Chiaruzzi (PDCS): “La cittadinanza nasce dalla partecipazione e dal radicamento, con regole chiare e integrazione reale”

da | 18 Feb 2026

Intervento in Comma 12: Progetto di legge “Norme relative alla cittadinanza per naturalizzazione” (presentato dalla Segreteria di Stato per gli Affari Interni) (II lettura) del Consiglio Grande e Generale

Marinella Loredana Chiaruzzi (PDCS): In prima istanza la Democrazia Cristiana vuole ringraziare tutte le persone, le associazioni e le forze politiche che hanno contribuito alla stesura di questa normativa, così come coloro che tuttora ritengono che questa scelta sia in parte avventata. Tutte le osservazioni, i richiami e le attenzioni poste all’attenzione delle forze politiche sono utili e necessarie al confronto, soprattutto su tematiche così delicate e importanti per uno Stato.  La scelta di avviare questa modifica sulla cittadinanza per naturalizzazione è riuscita proprio grazie a questo confronto e ha dato una svolta con un impulso riformatore alla legge, in considerazione di una realtà profondamente cambiata, soprattutto negli ultimi venti o venticinque anni.

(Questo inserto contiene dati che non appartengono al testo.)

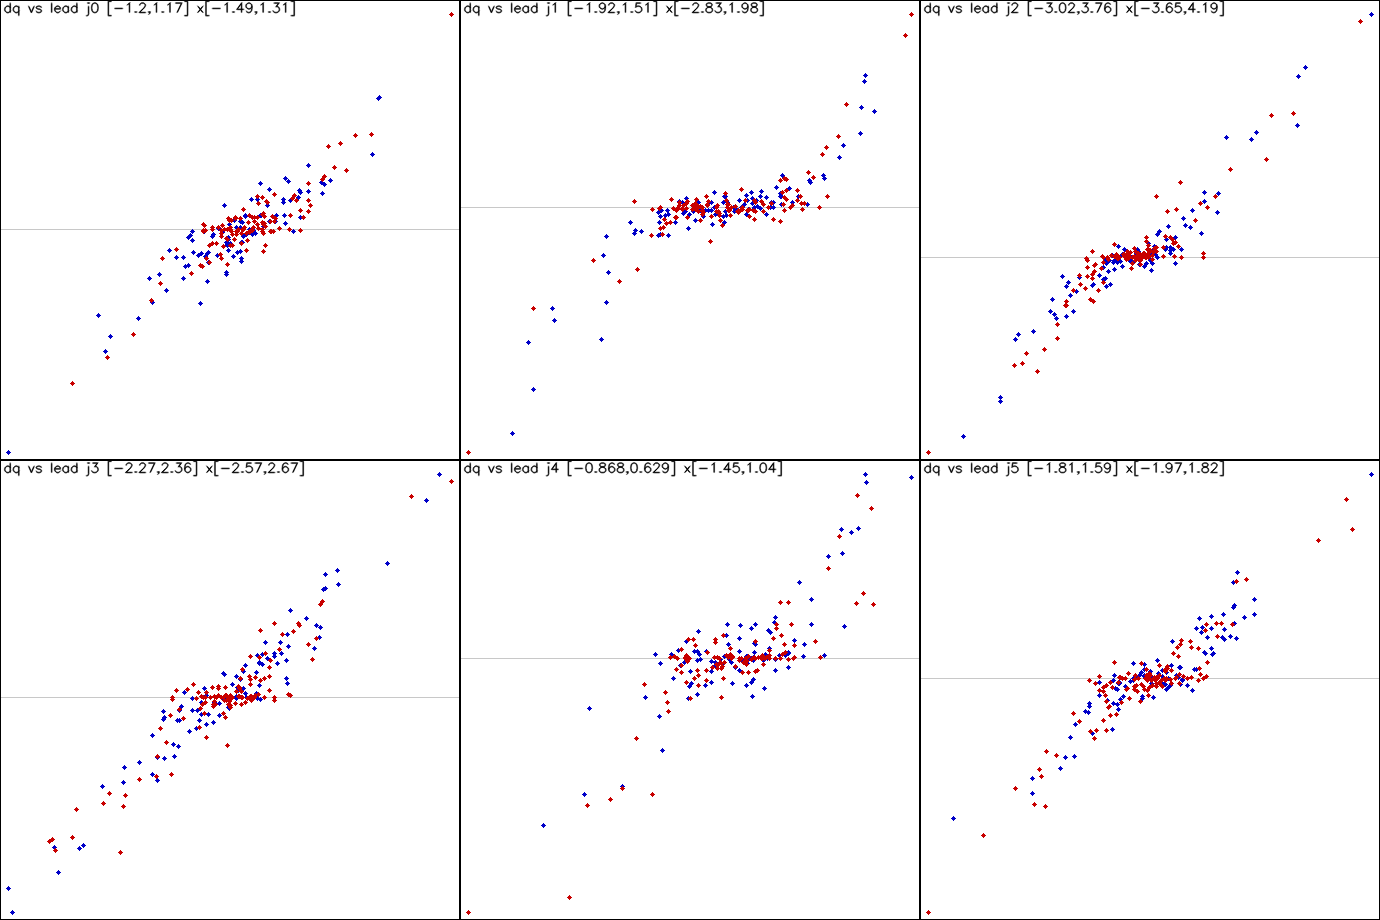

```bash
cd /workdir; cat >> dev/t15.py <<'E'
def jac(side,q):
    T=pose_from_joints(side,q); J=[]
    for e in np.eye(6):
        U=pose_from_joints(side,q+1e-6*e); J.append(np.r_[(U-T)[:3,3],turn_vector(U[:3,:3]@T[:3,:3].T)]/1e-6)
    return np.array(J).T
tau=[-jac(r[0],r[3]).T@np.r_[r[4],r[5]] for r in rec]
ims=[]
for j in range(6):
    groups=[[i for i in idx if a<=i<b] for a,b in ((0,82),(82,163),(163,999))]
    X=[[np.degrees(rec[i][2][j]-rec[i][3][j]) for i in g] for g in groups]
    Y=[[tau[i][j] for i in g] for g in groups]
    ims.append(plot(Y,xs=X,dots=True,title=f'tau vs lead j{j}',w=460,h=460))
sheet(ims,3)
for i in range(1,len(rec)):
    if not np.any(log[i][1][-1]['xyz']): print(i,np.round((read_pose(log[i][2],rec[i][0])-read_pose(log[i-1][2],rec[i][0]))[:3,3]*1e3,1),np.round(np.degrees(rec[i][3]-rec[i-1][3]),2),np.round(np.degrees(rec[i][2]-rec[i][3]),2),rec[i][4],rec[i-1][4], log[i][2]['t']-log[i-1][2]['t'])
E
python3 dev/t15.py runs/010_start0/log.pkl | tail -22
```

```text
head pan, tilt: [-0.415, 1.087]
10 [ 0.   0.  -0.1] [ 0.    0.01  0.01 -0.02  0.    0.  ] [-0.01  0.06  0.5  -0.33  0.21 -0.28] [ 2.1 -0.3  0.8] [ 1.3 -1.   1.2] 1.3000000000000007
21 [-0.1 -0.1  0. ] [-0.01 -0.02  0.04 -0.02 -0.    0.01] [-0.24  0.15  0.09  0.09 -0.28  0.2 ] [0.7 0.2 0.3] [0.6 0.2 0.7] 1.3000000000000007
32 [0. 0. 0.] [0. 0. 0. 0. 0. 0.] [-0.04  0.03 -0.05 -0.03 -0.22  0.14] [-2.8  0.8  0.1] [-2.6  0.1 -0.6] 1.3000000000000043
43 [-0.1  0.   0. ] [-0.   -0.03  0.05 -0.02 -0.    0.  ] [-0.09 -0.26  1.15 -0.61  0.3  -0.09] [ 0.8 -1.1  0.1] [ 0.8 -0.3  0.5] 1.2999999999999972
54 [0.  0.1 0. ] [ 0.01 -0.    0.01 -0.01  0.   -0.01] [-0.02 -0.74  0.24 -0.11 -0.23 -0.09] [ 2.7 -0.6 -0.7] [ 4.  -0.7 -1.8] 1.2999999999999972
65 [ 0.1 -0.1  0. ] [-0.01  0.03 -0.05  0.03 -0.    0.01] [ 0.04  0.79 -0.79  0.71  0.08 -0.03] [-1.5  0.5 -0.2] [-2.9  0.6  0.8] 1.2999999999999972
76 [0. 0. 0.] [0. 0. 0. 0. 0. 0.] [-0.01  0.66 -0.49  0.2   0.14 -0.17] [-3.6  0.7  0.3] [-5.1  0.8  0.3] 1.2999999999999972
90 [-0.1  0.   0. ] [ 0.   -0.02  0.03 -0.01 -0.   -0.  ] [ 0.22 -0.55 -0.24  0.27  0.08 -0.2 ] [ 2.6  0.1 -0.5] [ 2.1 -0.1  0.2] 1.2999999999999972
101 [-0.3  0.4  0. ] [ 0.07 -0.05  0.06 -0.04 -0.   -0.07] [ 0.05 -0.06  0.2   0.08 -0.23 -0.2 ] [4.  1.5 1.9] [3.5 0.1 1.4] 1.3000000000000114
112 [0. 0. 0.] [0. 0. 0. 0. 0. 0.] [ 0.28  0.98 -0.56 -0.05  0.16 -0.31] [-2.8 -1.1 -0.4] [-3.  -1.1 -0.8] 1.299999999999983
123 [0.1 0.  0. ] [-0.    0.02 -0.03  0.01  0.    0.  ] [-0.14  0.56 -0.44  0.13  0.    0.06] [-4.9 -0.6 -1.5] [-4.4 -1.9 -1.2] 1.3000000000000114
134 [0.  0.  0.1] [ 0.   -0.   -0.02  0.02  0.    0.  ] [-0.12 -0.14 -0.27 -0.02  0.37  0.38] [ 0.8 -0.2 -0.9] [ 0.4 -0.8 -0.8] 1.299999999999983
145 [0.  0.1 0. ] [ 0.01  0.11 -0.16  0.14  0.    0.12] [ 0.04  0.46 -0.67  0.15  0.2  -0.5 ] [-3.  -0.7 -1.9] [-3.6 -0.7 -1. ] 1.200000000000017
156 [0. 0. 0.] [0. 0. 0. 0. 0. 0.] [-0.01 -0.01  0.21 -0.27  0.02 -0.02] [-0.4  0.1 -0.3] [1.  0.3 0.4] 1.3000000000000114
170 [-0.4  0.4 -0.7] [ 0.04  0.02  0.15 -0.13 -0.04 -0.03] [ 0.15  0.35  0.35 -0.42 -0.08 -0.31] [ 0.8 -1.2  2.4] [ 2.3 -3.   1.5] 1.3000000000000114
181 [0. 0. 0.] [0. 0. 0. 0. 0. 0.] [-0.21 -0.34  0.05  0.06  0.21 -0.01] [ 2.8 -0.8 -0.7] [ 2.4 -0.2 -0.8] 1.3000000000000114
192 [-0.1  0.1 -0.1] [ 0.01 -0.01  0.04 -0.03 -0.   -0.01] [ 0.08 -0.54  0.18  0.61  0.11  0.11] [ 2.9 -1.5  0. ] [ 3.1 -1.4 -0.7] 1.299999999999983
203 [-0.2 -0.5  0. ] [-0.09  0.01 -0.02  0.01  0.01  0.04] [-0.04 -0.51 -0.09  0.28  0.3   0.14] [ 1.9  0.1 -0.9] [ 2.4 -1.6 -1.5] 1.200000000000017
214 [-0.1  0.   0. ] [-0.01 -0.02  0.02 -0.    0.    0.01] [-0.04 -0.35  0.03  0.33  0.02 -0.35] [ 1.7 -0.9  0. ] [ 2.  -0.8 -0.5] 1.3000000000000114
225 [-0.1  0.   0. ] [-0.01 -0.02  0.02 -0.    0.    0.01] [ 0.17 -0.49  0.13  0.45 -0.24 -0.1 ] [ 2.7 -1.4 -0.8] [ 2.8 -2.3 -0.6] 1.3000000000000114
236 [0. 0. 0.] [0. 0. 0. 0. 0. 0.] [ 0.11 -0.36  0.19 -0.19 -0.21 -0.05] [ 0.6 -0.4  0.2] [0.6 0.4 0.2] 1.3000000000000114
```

Si afferma con chiarezza che essere parte di uno Stato non deriva dall’obbligo di rinunciare alle proprie origini, ma da una partecipazione attiva alla vita del Paese di accoglienza, dal radicamento e dal contributo concreto alla comunità.  L’impegno profuso è stato quello di lavorare affinché la riforma della cittadinanza per naturalizzazione sia chiara nei suoi principi, rigorosa nelle regole, capace di rafforzare il senso di appartenenza e di garantire correttezza, trasparenza e controllo pubblico, valorizzando l’integrazione reale di chi sceglie San Marino come propria terra. La cittadinanza non è solo uno status giuridico, ma un rapporto di responsabilità fra lo Stato e la persona.  Per questo l’introduzione del requisito linguistico e della prova di conoscenza della storia e delle istituzioni sammarinesi intende fornire al futuro cittadino strumenti di conoscenza e consapevolezza. È necessario tuttavia che si attivi al più presto il regolamento attuativo, come anticipato dal Segretario di Stato, e che si avvii il percorso di approfondimento per la redazione di un testo unico, senza perdere tempo.  Per questi motivi, in qualità di consigliere della Democrazia Cristiana, esprimo il nostro parere favorevole al testo.